The problem is when the law is broken the individual states never hired a sheriff to prosecute the crimes. Combined with an unethical lending environment (get the customer the biggest loan possible) you had arms race.
The really sad thing about this is that the ethical appraisers were left on the curb because they would not play ball. When the mortgage companies made their lists of approved appraisers, they left off the honest ones because they provided to much grit to the machine. The mortgage lenders wanted volume without friction, just write the damn loan, that has created the mess now.
And the appraisers that went along had no fear of retribution if you read the findings in Weiss’s report. It was the Wild West…

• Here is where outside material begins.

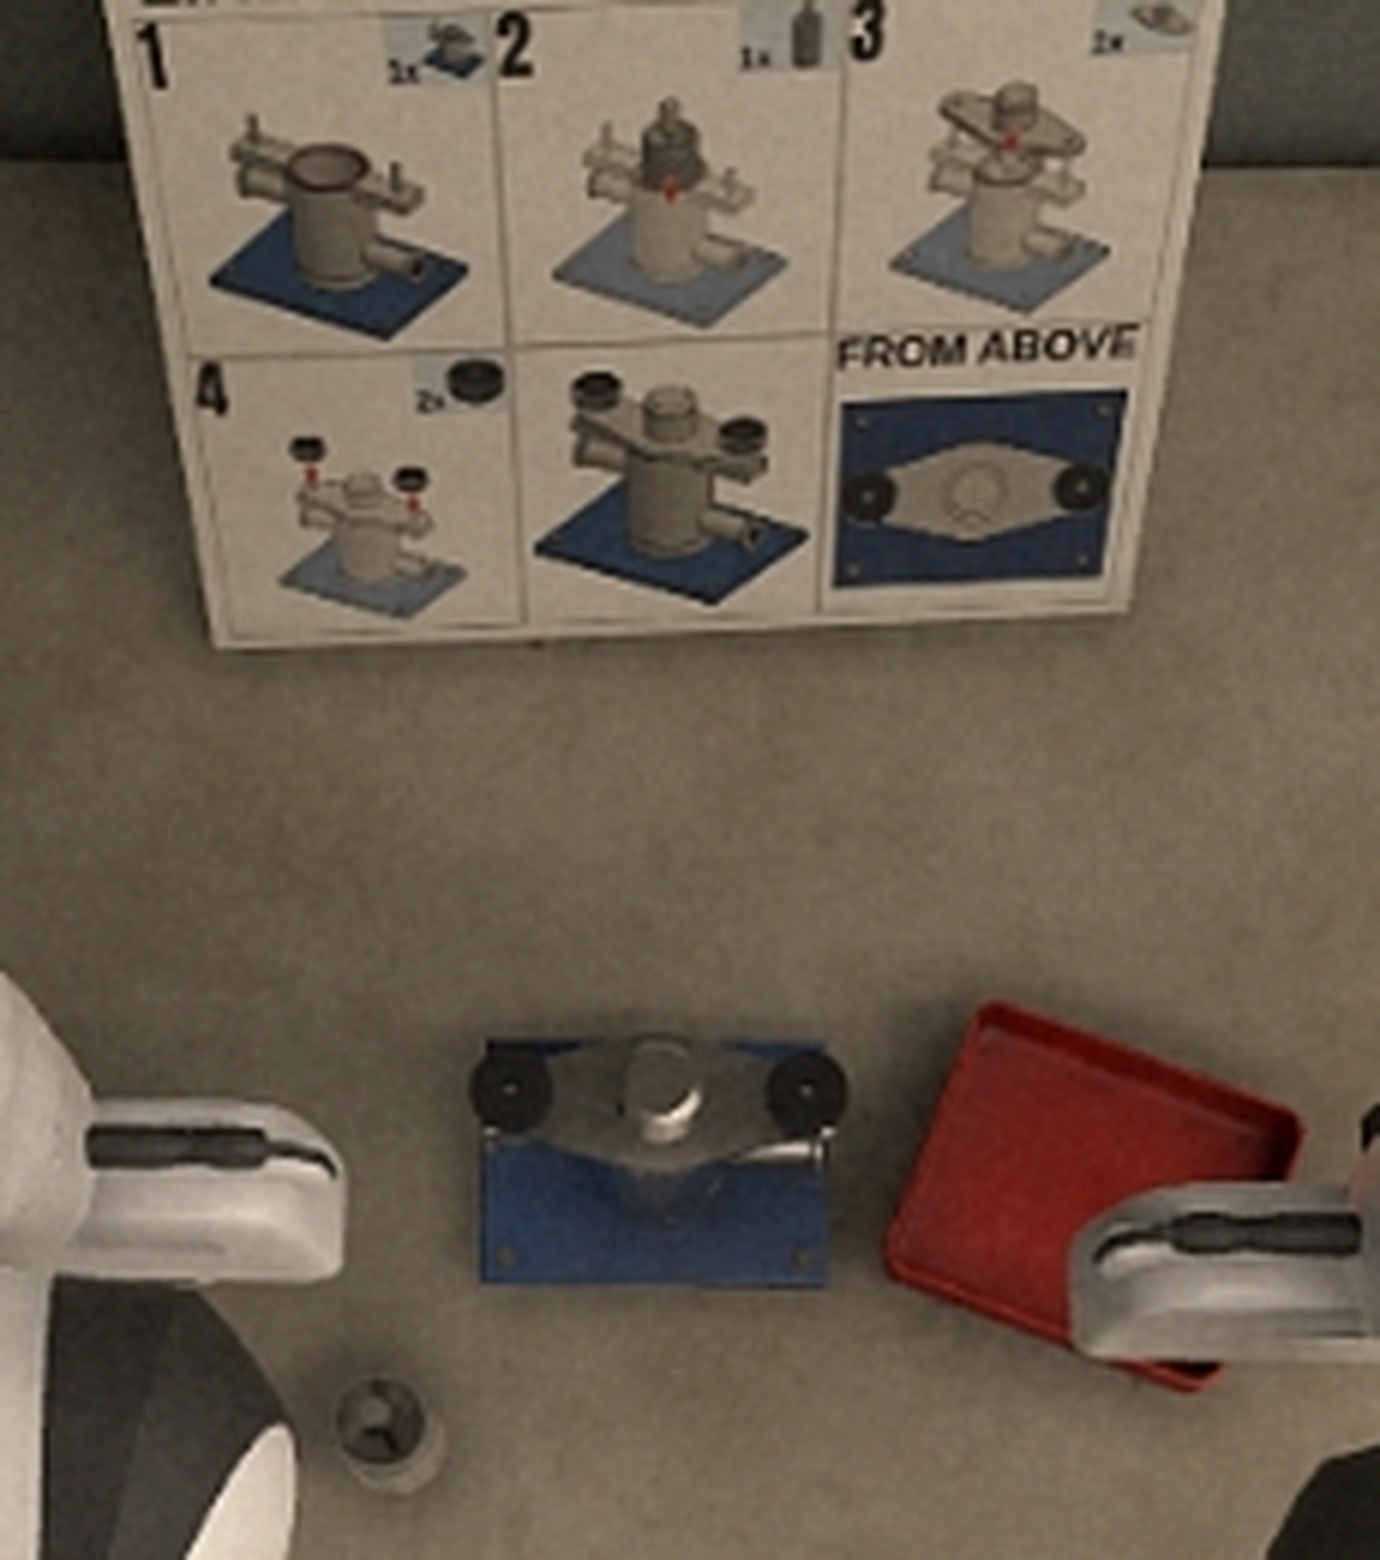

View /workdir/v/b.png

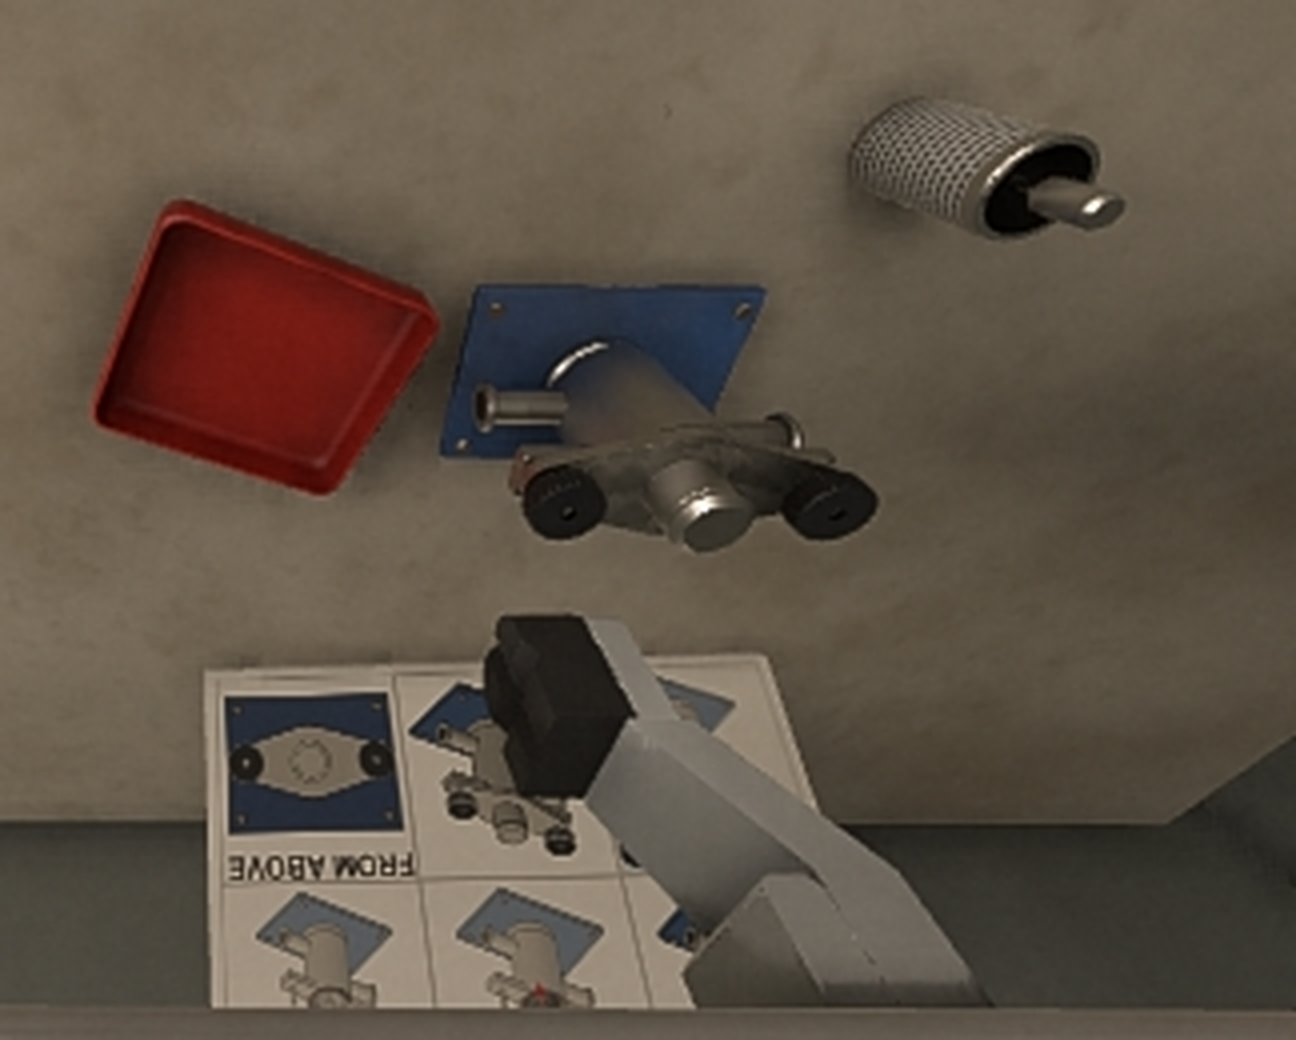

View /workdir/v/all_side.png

• Since 2005, at the height of the housing boom, more than two dozen states and U.S. territories have violated federal rules by failing to investigate and resolve complaints about appraisers within a year. Some complaints sat uninvestigated for as long as four years. As a result, hundreds of appraisers accused of wrongdoing remained in business.
• The only tool federal regulators have to force states into compliance is so draconian — it would effectively halt all mortgage lending in a state — that it has never been used.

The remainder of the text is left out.